Small, precious portraits like this one by Van Slingelandt were time-consuming. Portrait of a Man Reading a Book dates from the phase in the artist’s career when he was known to spend prodigious amounts of time finishing his works, resulting, in this instance, in a finely rendered, charming portrait that retains an engaging, lifelike character.

- Henriette Rahusen, 2017
For further discussion about this artwork, see Leiden Fijnschilders and the Local Art Market in the Golden Age.
  • (Possibly sale, Jean Baptiste Pierre Lebrun, Paris, May 1803, no. 30).
  • Private collection, France or Belgium, possibly Dr. Richter.
  • Confiscated by Nazi forces in France in 1940; selected by Adolph Hitler for the Führermuseum on 21 July 1940; transferred by Reichsführer Heinrich Himmler on behalf of Adolph Hitler to Hans Posse by 29 July 1940; recorded in the possession of the Special Commission Linz (Sonderauftrag Linz) in Dresden, Linz no. 2132; collected by the Allies and recorded at the Munich Central Collecting Point, 15 October 1945, Mu. no. 9514.
  • Prime Minister of Austria, Salzburg, 18 January 1952, on the condition that the painting would be restituted to its prior owner; transferred to the Museum of Fine Arts, Vienna (Kunsthistorisches Museum); held at the Mauerbach Depot until 1980, Mauerbach no. 408 (announced in the Amtsblatt zur Wiener Zeitung on 2 September 1969, no. 428).
  • Austrian Federal Monuments Office (Bundesdenkmalamt), ca. 1980–92 (announced in the Amtsblatt zur Wiener Zeitung on 1 February 1986, no. 408).
  • Restituted to the descendants of the prior owner in 1992.
  • (Sale, Sotheby’s, London, 8 July 2004, no. 268 [Johnny Van Haeften Ltd., London]).
  • From whom acquired by the present owner.
  • Philadelphia, Arthur Ross Gallery, University of Pennsylvania, “An Inner World: Seventeenth-Century Dutch Genre Painting,” 17 April–25 July 2021, no. 7 [lent by the present owner].
  • Schwarz, Birgit. Hitlers Museum: Die Fotoalben Gemäldegalerie Linz; Dokumente zum “Führermuseum.”  Vienna, 2004, 107, 225, no. 3/19.
  • Moqtaderi, Heather and Lara Yeager-Crasselt, eds. An Inner World: Seventeenth-Century Dutch Genre Painting. Exh. cat. Philadelphia, Arthur Ross Gallery, University of Pennsylvania. Philadelphia, 2021, 6, no. 7.
  • Yeager-Crasselt, Lara. “Introduction: Pulling Back the Curtain.” In An Inner World: Seventeenth-Century Dutch Genre Painting. Edited by Heather Moqtaderi and Lara Yeager-Crasselt, 25, no. 7. Exh. cat. Philadelphia, Arthur Ross Gallery, University of Pennsylvania. Philadelphia, 2021.
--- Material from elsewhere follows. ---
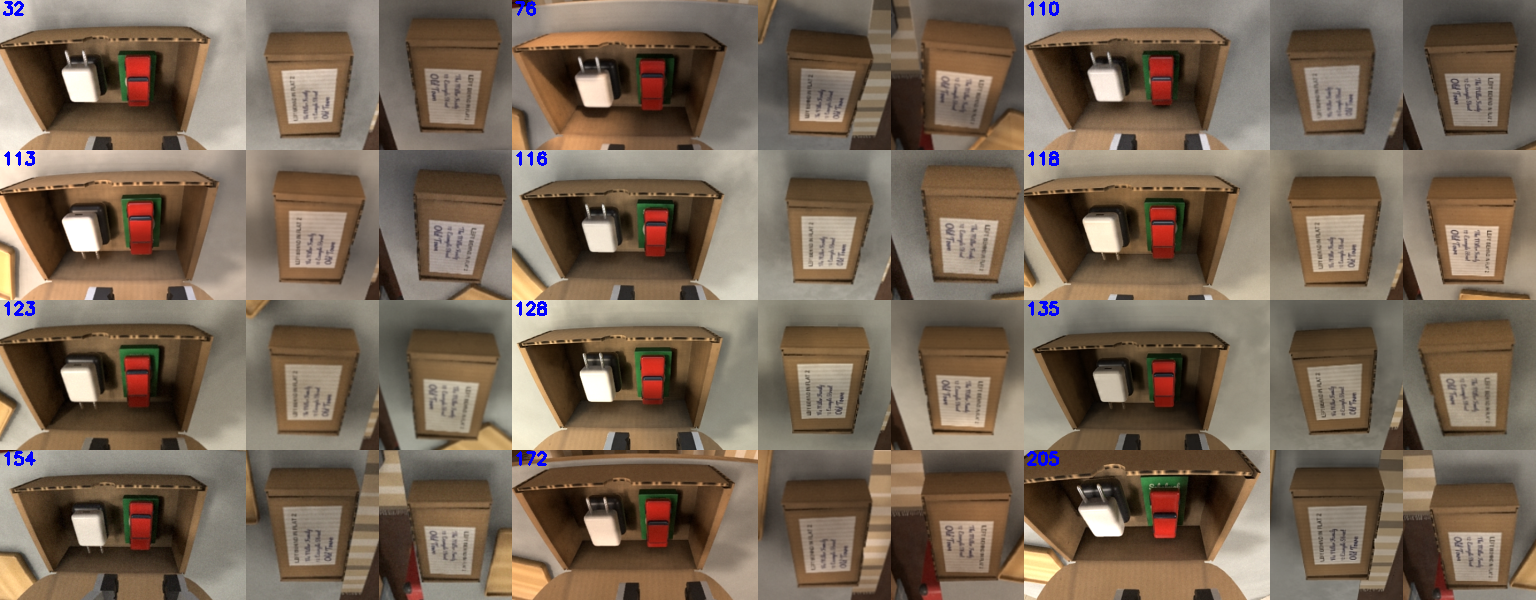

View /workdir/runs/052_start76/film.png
The support, a rectangular copper sheet, has been inset flush into the routed surface of a four-membered wooden stretcher slightly larger than the copper in both directions. The copper edges are not visible and the panel thickness cannot be measured directly.
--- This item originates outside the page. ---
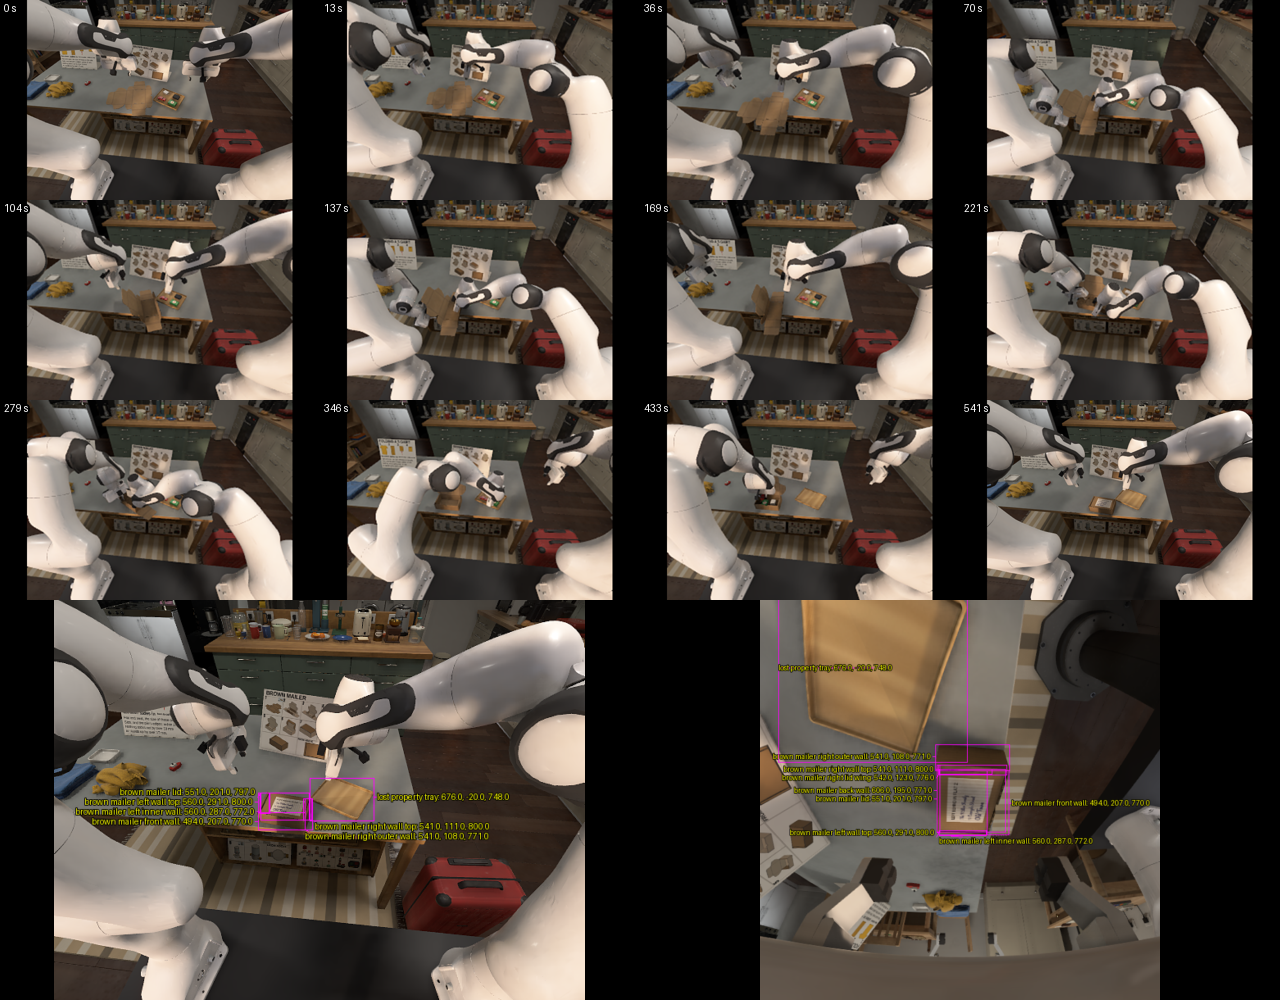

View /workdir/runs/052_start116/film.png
The reverse of the copper panel has been firmly adhered to the wood stretcher members, so only the middle rectangle of copper remains visible along the reverse. The panel is in plane and has a smooth surface along the front, however the oxidized reverse has slight pitting and variations in texture, which suggests the copper may have been hammered prior to being rolled. There are two inscriptions along the exposed reverse, but no wax seals, stencils, chalk, labels or makers marks are located along the panel reverse.
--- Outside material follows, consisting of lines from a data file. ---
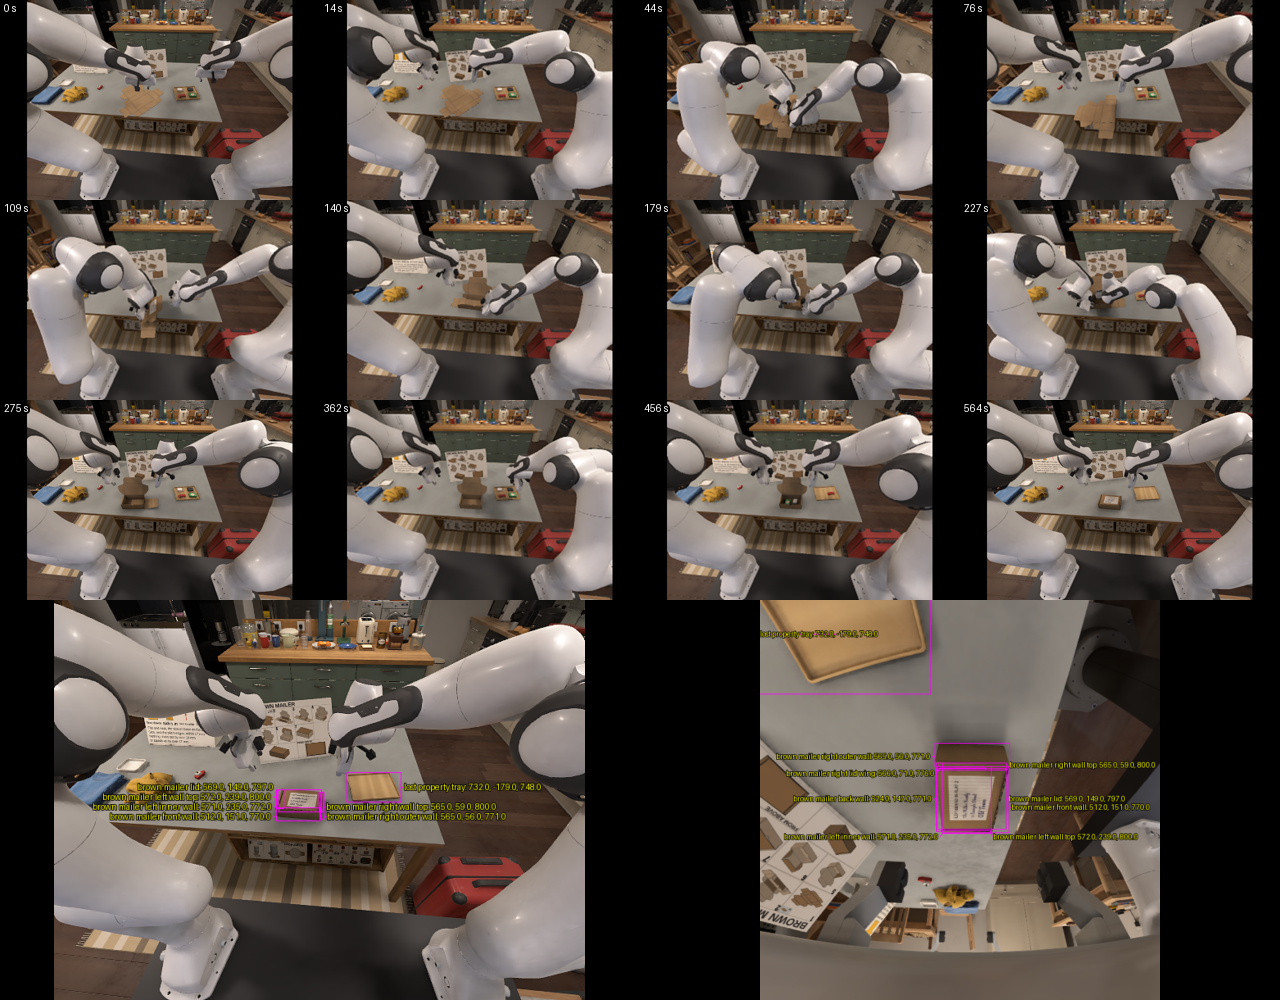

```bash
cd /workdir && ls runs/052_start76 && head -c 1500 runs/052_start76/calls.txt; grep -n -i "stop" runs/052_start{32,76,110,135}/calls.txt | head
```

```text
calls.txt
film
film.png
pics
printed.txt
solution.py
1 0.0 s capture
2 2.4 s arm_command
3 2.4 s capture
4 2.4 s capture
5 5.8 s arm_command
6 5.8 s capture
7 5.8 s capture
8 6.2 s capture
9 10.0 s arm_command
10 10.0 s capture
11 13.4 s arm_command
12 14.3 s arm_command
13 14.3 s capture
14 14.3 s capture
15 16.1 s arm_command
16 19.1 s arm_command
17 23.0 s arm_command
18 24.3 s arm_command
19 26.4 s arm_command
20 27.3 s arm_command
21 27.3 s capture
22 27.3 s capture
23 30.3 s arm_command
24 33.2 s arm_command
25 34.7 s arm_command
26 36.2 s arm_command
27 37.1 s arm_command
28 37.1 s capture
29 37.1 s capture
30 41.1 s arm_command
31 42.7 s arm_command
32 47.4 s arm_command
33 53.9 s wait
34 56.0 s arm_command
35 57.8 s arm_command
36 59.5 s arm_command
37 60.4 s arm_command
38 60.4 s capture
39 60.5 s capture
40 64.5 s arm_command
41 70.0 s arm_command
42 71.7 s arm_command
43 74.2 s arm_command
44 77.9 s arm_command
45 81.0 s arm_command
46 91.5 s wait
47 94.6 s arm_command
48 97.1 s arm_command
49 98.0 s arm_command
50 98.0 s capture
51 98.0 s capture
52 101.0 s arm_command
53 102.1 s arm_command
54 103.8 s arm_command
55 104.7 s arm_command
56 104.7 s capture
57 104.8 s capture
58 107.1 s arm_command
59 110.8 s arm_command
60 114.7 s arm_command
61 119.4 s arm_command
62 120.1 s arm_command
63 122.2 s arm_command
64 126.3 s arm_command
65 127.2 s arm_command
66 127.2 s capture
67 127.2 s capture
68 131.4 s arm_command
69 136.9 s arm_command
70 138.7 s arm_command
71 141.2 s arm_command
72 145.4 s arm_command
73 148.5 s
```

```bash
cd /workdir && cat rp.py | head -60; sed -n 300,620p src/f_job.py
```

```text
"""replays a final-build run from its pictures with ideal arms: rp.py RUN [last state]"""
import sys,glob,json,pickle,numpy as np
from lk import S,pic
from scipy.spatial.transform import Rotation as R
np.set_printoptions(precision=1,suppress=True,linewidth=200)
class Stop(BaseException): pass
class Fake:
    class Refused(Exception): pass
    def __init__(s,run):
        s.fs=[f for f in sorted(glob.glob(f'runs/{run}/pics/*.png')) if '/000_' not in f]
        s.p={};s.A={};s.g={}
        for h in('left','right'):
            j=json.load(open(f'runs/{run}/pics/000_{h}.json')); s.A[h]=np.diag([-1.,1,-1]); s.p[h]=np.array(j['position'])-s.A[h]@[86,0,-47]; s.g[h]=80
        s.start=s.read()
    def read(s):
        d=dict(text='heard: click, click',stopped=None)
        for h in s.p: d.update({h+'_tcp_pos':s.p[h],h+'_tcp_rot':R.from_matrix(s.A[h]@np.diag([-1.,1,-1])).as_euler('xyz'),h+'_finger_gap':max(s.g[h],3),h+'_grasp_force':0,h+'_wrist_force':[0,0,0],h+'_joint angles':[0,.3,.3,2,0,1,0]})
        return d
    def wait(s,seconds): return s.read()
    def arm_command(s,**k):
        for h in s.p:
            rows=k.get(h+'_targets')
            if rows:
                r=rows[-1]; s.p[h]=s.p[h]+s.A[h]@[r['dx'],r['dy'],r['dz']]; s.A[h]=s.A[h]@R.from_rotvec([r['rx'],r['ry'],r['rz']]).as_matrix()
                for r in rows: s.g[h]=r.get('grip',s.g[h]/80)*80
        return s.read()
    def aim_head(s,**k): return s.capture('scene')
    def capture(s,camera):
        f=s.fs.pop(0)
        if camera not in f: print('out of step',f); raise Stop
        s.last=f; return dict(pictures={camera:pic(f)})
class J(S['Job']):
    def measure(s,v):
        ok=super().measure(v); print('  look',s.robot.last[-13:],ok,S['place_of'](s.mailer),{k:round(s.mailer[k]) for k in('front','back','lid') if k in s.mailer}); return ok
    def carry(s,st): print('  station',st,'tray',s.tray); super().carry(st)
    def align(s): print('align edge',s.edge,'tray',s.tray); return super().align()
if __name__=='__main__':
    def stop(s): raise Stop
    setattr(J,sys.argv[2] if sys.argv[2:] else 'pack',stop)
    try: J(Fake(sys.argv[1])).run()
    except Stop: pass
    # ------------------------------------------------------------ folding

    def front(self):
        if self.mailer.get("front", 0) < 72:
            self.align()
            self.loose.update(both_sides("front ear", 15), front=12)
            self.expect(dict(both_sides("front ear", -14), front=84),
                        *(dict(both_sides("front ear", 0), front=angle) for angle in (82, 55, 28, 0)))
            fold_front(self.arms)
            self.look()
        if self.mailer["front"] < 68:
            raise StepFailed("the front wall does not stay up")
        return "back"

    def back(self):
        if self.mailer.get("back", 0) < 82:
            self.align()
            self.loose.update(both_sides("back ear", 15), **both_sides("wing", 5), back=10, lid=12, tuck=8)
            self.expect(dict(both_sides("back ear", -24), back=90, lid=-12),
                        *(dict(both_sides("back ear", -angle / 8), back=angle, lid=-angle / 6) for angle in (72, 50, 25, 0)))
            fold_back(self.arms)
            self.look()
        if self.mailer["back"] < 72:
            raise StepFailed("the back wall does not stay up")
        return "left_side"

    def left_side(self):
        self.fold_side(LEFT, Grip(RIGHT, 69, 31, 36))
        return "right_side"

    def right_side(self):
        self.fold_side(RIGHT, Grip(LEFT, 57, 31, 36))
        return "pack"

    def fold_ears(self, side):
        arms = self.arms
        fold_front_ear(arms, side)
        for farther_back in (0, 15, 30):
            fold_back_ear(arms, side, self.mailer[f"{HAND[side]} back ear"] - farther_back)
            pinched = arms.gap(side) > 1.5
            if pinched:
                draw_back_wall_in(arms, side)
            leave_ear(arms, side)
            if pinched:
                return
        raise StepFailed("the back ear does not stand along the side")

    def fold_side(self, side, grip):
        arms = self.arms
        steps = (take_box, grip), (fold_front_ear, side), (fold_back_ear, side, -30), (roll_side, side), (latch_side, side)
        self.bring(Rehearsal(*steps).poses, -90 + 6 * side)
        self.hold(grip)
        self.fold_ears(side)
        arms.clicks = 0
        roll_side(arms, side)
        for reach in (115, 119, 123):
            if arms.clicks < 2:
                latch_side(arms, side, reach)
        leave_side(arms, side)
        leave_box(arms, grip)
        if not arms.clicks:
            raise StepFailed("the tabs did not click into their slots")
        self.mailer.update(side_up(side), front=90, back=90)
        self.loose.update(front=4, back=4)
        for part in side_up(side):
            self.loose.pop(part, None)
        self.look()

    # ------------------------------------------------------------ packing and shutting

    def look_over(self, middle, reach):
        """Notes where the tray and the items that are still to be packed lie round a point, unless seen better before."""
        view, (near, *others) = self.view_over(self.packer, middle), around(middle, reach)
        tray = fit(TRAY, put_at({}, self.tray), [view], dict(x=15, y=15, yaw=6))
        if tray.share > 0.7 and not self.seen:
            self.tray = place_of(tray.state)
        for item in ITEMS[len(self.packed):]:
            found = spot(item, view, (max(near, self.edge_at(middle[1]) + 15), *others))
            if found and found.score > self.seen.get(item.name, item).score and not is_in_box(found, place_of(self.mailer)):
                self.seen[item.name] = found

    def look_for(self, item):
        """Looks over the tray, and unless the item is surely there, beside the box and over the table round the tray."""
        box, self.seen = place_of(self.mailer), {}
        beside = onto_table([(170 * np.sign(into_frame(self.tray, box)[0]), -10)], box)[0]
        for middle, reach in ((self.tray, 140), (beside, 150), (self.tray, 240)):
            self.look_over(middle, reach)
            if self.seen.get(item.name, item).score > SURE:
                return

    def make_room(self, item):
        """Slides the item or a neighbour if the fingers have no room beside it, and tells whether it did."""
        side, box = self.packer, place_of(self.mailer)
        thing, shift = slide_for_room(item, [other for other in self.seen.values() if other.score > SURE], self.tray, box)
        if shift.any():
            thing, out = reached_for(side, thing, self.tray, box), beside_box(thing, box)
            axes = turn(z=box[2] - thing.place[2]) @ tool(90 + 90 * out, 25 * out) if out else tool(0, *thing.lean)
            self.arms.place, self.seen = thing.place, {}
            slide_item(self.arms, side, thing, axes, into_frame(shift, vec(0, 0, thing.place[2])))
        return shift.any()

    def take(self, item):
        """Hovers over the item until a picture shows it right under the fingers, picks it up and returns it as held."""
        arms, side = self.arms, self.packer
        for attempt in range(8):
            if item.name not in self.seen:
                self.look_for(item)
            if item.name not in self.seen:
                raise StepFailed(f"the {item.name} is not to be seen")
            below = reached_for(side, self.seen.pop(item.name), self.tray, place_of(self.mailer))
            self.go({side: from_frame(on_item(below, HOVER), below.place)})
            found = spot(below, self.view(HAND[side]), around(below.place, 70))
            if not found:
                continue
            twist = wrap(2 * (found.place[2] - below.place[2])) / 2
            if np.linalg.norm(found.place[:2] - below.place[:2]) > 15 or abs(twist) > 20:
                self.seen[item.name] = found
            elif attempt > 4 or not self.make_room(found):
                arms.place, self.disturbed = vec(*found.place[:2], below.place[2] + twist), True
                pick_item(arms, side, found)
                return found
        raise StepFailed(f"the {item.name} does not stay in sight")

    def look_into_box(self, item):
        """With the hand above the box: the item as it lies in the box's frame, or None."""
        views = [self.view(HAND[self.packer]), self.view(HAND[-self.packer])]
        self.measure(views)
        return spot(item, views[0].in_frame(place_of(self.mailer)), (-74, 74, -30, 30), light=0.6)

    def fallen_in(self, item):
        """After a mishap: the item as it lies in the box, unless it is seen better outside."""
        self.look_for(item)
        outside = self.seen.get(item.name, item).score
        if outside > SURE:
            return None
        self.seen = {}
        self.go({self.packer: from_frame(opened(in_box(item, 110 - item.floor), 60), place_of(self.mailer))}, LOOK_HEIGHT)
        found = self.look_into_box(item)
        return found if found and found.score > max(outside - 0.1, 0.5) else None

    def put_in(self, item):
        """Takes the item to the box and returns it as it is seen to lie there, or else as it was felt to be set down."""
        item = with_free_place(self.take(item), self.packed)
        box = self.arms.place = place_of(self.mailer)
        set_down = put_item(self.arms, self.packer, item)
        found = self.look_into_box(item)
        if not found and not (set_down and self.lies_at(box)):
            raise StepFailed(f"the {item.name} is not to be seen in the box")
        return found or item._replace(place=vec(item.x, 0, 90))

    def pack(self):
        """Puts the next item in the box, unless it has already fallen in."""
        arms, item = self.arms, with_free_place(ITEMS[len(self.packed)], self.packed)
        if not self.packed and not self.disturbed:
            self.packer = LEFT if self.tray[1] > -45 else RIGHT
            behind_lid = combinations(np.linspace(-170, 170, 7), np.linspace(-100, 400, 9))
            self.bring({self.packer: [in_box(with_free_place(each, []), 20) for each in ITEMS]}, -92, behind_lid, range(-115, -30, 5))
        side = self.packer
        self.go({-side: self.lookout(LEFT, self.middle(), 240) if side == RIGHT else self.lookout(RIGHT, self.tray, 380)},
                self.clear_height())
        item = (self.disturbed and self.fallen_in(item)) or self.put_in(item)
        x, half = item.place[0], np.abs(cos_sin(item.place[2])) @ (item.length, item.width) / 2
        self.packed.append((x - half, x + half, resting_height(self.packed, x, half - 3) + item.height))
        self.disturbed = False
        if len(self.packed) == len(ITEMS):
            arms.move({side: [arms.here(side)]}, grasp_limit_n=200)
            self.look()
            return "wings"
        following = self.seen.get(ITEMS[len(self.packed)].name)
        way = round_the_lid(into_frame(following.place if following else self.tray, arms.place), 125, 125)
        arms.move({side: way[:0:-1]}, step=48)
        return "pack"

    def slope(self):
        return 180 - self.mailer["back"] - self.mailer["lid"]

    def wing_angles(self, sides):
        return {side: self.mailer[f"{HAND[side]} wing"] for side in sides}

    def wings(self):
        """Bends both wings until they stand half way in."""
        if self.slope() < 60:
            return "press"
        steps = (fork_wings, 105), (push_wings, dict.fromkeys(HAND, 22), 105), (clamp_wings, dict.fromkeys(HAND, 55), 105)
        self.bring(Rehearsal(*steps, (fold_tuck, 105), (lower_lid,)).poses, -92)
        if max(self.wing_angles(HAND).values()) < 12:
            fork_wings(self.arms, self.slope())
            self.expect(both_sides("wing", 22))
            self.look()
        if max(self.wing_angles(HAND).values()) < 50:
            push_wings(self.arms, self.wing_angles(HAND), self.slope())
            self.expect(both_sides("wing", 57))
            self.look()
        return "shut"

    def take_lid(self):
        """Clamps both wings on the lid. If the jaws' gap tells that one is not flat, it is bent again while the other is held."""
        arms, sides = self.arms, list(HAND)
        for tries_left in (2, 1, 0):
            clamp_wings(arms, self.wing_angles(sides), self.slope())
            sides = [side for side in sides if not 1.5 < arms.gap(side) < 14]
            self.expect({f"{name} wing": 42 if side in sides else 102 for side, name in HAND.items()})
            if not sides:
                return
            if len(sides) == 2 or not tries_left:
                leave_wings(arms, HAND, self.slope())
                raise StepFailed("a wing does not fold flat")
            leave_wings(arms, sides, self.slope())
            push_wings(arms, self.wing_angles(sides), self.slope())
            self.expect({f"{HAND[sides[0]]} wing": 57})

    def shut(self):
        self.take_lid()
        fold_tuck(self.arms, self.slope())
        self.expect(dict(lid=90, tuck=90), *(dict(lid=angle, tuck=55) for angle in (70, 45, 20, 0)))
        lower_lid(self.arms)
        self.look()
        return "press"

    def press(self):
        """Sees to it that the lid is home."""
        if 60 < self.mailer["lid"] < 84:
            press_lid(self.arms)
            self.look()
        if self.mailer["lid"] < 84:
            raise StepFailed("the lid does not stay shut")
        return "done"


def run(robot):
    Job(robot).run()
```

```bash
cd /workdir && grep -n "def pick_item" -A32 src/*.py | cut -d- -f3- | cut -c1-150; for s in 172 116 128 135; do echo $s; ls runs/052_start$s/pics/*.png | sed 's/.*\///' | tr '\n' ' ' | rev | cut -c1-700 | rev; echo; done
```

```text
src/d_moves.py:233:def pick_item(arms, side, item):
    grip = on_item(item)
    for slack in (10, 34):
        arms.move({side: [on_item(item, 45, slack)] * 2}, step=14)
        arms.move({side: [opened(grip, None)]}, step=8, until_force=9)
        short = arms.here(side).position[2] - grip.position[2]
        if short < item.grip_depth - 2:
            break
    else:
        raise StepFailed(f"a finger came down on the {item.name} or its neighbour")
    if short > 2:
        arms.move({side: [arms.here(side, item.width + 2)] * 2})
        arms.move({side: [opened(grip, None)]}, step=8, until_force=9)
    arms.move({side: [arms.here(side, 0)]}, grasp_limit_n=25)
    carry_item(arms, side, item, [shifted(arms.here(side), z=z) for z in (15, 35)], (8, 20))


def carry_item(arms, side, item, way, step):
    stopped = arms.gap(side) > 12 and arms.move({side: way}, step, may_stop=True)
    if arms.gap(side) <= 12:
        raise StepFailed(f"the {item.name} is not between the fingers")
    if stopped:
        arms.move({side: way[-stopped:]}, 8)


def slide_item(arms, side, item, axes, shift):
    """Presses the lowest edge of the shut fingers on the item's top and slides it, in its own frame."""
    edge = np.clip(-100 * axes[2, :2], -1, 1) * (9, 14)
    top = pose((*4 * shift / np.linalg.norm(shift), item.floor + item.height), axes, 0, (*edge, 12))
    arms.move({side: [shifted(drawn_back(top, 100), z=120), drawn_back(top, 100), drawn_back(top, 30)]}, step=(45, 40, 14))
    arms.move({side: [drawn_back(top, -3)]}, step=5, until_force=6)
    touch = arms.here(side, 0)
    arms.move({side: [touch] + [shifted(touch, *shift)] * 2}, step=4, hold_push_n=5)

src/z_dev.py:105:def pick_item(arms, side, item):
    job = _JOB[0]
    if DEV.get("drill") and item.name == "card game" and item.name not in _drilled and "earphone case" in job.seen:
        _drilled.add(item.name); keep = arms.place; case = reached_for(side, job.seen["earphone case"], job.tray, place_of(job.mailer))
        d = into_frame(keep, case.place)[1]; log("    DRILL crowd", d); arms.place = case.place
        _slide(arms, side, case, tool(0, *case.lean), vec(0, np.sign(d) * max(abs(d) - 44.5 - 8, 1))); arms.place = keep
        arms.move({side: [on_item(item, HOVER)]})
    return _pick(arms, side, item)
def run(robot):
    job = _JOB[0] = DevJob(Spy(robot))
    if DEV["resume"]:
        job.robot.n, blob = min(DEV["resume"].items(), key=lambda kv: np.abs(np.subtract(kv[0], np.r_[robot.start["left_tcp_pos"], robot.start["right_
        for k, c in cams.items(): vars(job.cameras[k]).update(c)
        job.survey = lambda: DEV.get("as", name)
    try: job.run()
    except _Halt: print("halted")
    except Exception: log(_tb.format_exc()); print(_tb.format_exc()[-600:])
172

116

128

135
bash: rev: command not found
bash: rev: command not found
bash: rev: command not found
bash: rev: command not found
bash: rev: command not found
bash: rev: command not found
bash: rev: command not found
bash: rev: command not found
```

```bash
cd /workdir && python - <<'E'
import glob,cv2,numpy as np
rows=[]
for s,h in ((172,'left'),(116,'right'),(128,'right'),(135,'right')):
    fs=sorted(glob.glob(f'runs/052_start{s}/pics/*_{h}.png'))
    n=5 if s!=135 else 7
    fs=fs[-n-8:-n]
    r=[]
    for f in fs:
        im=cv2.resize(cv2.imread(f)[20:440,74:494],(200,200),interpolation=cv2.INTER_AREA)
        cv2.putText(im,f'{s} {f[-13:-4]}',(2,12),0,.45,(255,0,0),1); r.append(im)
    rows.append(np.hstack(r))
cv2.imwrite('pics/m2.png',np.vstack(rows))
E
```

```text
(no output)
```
A light-colored ground has been thinly and evenly applied followed by paint thinly and extremely smoothly applied with no use of impasto, although areas of low brushmarking outline the outer contours of the compositional forms.

The painting is signed and dated in dark paint along the page edges of the book the figure holds, oriented towards the viewer.

No underdrawing is readily apparent in infrared images captured at 780–1000 nanometers. Compositional changes revealed in the images and as a pentimento appear along the back cover of the open book: the length of the spine appears to have been extended by about one third beyond the figure’s proper left hand toward the right panel edge, and the position of the figure’s hand (i.e., thumb) may have been shifted. 

The painting has not undergone conservation treatment since its acquisition and remains in a good state of preservation.